Review: Through long, arduous practice, Buddhists believe it is possible to remove the lens of self-interest and dogma to perceive "absolute reality," with "automatic compassion." After reading Robert Cooke's biography one believes that Dr. Judah Folkman has never looked at medicine any other way.

But the emperors of the scientific establishment have never dealt kindly with the boys who can't see their robes, as Cooke points out with several examples. (The Hungarian doctor who demonstrated that deaths from childbirth fever could be eliminated if doctors washed their hands was hounded by his colleages to suicide.) Dr. Folkman's heresy was the observation that tumors can't grow without stimulating healthy tissues to supply new blood vessels.

Fortunately for all of us, Dr. Folkman's vision has been matched by his persistence in pursuing it. In following Dr. Folkman's path from his boyhood in Ohio as the son of a rabbi, to Harvard where he gained his self-confidence, to the Navy research lab where his angiogenesis hypothesis first formed, and back to Boston as a pediatric surgeon-scientist, Cooke makes what might have been a difficult and technical story into an epic adventure.

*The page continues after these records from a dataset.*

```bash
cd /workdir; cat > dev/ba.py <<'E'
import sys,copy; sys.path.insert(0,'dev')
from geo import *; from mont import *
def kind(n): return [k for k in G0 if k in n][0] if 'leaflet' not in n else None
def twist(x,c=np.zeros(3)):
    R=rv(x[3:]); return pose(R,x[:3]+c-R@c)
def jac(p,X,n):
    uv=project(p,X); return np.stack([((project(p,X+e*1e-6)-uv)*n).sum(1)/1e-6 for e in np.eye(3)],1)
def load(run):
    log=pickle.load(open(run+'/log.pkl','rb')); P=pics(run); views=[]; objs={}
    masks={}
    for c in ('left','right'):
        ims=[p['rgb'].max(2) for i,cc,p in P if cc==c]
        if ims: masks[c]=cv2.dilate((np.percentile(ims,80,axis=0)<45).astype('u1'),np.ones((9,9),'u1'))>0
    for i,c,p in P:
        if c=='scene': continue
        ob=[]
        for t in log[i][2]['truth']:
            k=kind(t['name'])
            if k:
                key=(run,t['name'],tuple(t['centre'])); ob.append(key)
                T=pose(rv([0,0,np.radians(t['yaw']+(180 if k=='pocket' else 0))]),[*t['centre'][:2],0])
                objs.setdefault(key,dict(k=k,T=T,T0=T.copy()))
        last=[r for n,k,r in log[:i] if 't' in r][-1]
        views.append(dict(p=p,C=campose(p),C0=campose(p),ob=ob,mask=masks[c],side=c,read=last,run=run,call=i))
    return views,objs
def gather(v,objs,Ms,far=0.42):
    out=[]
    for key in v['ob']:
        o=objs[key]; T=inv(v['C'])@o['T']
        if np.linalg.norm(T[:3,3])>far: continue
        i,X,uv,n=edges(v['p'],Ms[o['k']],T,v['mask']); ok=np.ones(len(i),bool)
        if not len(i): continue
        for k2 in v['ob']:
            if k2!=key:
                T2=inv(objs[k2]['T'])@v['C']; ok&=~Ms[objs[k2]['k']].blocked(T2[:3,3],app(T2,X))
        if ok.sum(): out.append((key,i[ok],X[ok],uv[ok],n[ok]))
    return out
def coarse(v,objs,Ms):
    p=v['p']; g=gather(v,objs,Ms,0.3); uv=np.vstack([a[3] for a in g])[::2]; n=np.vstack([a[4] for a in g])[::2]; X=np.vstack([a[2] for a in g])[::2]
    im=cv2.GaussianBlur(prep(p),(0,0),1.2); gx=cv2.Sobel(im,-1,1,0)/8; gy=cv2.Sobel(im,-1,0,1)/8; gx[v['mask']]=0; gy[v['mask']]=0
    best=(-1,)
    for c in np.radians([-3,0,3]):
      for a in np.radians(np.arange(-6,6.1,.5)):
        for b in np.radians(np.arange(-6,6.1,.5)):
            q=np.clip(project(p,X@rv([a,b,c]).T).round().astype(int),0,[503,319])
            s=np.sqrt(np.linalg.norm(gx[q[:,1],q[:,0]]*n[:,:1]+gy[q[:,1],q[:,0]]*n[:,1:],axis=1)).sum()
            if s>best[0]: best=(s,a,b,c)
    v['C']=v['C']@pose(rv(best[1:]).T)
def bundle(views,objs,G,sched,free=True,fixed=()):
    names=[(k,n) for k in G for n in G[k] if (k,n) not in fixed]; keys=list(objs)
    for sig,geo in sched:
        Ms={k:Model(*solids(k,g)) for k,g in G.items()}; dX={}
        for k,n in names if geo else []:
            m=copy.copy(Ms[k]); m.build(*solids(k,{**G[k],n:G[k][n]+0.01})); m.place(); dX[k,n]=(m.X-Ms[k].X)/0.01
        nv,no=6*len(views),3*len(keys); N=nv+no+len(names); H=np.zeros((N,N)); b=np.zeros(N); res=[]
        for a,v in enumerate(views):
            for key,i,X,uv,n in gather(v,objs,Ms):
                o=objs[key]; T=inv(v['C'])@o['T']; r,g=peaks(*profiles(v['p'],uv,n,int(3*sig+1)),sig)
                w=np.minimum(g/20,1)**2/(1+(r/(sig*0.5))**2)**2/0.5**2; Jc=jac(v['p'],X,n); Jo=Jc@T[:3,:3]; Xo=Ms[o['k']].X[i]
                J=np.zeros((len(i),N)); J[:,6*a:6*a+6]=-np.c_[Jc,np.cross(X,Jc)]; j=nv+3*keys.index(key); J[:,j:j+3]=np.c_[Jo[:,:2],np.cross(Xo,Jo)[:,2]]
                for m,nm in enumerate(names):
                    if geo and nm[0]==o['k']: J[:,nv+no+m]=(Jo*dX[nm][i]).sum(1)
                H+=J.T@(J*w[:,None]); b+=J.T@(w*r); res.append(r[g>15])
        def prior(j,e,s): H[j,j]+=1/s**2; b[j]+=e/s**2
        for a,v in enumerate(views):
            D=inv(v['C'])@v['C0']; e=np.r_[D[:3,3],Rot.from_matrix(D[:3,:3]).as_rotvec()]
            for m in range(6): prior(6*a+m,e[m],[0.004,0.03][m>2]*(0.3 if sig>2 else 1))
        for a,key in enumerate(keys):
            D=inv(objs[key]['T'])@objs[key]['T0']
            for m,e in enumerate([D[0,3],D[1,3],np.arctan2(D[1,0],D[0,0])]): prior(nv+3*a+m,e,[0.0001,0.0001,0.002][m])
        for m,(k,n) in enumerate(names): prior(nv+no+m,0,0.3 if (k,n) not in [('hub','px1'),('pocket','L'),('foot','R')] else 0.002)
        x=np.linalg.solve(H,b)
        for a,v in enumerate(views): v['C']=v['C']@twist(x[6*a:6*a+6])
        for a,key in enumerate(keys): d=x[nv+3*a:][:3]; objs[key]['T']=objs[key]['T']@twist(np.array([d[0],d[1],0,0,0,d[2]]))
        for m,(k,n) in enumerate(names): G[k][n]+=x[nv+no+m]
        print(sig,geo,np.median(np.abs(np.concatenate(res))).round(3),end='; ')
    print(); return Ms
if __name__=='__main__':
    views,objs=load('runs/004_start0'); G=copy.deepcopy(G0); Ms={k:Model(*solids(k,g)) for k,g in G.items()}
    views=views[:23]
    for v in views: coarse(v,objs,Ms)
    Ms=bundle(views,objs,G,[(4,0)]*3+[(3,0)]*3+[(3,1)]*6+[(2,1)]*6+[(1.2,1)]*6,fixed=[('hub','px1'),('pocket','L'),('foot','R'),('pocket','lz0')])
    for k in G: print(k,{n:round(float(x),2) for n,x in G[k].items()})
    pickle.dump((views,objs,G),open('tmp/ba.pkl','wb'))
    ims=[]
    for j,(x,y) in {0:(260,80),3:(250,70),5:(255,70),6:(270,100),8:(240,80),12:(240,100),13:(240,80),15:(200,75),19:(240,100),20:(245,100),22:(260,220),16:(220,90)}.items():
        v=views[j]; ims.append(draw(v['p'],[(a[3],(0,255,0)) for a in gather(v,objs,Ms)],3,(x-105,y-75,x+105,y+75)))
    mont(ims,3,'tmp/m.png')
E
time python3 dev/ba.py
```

In keeping with the fashion that writing a biography in chronological order is boring and passe, Cooke instead follows parallel thematic threads in Dr. Folkman's storied career. I personally found the resulting forward and backward jumps in time distracting, but not insurmountable.

It would have been enough if this were merely a story of scientific progress and the triumph of a new idea over entrenched dogma, but it is also the story of a man whose vision is matched by his devotion to his patients. It should be required reading for all prospective medical students.

Now angiogenesis-based therapies for cancer, atherosclerosis, blindness and arthritis are on the verge of exploding on the scene and Dr. Folkman's lab at Children's Hospital Boston is ground-zero. He and the generation of doctors and researchers that he has helped to train are revolutionizing huge swaths of medicine. When it happens it will seem like it was overnight, but those of us who have read Robert Cooke's book will know it was a lifetime in the making.

Rating: 5 stars
Summary: Father of academic capitalism
Review: Why Medtronic must build Folkman Institute for Angiogenic Research in Boston? Who is a real father of academic capitalism? How great bioscientist selects and trains great pupils? What is a real persistence in science? How decision of naval officer to search for acelluar substitute for blood determined the emergence of new exciting scientific field? Who will be the next possible Nobel Prize Winner? How we will treat cancer ? If one wants to know answers on these questions one must read this wonderfully written book. My advice: buy and read. It is a very good investment.